Reclaiming Legislative Power
The power to make laws rests wholly in Congress – at least that is what the Constitution says. Yet who makes the “laws” in our federal system today? Vast amounts of legislative power have been “delegated” to independent federal regulatory agencies like the Federal Communications Commission or to the president or his cabinet secretaries.
The sheer volume of these rules is mind-numbing. Consider that in 2014, the year that just ended, 75,000 pages of new regulations were adopted by the Executive Branch, either by the Obama administration directly or through independent regulatory agencies. This is in addition to the myriad executive orders the president gives to his various departments regarding how to administrate federal laws.
The imagined need for these rules is that congressional legislation cannot anticipate every situation or change that requires new regulations. That is true, of course, only if we accept the underlying premise that the federal government ought to be directly involved in almost everything we do. Not only is that notion itself unconstitutional, violating the limited powers in Article I and the strict limits of those powers in the Ninth and Tenth Amendments, but it is even more noxious because whatever rules the federal government does impose are required to be enacted only by Congress.
The consequence of this constant growth and expansion of rules is that what is lawful and what is not morphs all the time as proposed rules pass through the regulatory process and acquire the force of law. These rules often seem to conflict with other rules or with federal statutes or with judicial decisions interpreting federal law, so that the confusion is compounded dramatically. The only folks who seem able to navigate through this morass are Washington lawyers and lobbyists, whose interest is wholly mercenary.
Those who actually make the rules we are obliged to obey are not elected officials or even their legislative staffers, but rather invisible bureaucrats, with no real accountability to the American people, who migrate after their period of public “service” into jobs as those same Washington lawyers and lobbyists.
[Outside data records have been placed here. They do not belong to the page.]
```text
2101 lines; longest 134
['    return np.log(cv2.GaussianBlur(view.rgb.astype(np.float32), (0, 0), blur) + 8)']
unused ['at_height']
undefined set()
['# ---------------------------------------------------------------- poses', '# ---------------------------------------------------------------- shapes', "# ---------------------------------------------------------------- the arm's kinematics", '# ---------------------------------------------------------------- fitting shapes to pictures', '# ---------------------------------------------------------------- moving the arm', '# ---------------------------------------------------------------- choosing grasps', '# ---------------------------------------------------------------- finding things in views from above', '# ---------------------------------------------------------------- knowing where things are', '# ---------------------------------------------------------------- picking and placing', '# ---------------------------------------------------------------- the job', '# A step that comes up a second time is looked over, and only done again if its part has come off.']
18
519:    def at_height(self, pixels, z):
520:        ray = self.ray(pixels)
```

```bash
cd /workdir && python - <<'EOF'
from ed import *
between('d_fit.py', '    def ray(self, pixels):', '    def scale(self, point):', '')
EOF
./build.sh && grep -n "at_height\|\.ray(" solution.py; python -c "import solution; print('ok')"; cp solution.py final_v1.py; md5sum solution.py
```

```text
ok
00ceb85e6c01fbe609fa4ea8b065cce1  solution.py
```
What makes this worse is that these same bureaucrats who make these “laws” also enforce the same “laws,” which means that this is virtually no separation of legislative and executive powers for much of what happens in the federal government.
One of the first reforms a new Republican president ought to ask of the Republican Congress is to abolish the independent federal regulatory agencies and remove the power of the president or his appointees to make new rules. Would this create chaos? Hardly: the existing rules could still remain in effect for a certain period – say, two years – and during that period, Congress could by resolution either confirm or deny all or part of existing rules.
What about new rules “needed” by the federal government? These would be adopted like all other laws by Congress in the normal legislative process. In cases of genuine and true emergencies, Congress could delegate to particular congressional committees the power to meet and to adopt emergency rules that would remain in effect only until the end of the next legislative session.
Congress ought also to conduct a systematic review of all the past rules that have been adopted, with the intention of adopting a federal code for each area of past regulation that is as brief, clear, and uniform as possible. Rather than trying to micromanage American commerce, industry, and society, Congress should come up with a set of laws ordinary Americans can read and understand, which adopts broad and consistent rules for our nation.
This sounds impossible only if we accept the premise that without federal micromanagement of our lives, that society would fall apart. Limited laws and regulation simply shift the operation of society from commands to consent – liberty works at least as well, in most situations, as law.
Moreover, this reform would not remove the power of state legislatures to enact laws, and very often, this has resulted in some very good examples of legislation. The Uniform Commercial Code, for example, has been adopted by state legislatures throughout the land. Its provisions are explained clearly, with commentary, and are intended to be fair, objective, and rational – which is exactly what businessmen want when they buy and sell goods and services to each other.
This is the sort of reform voters can understand, which transforms Washington. It is also a winning reform for 2016.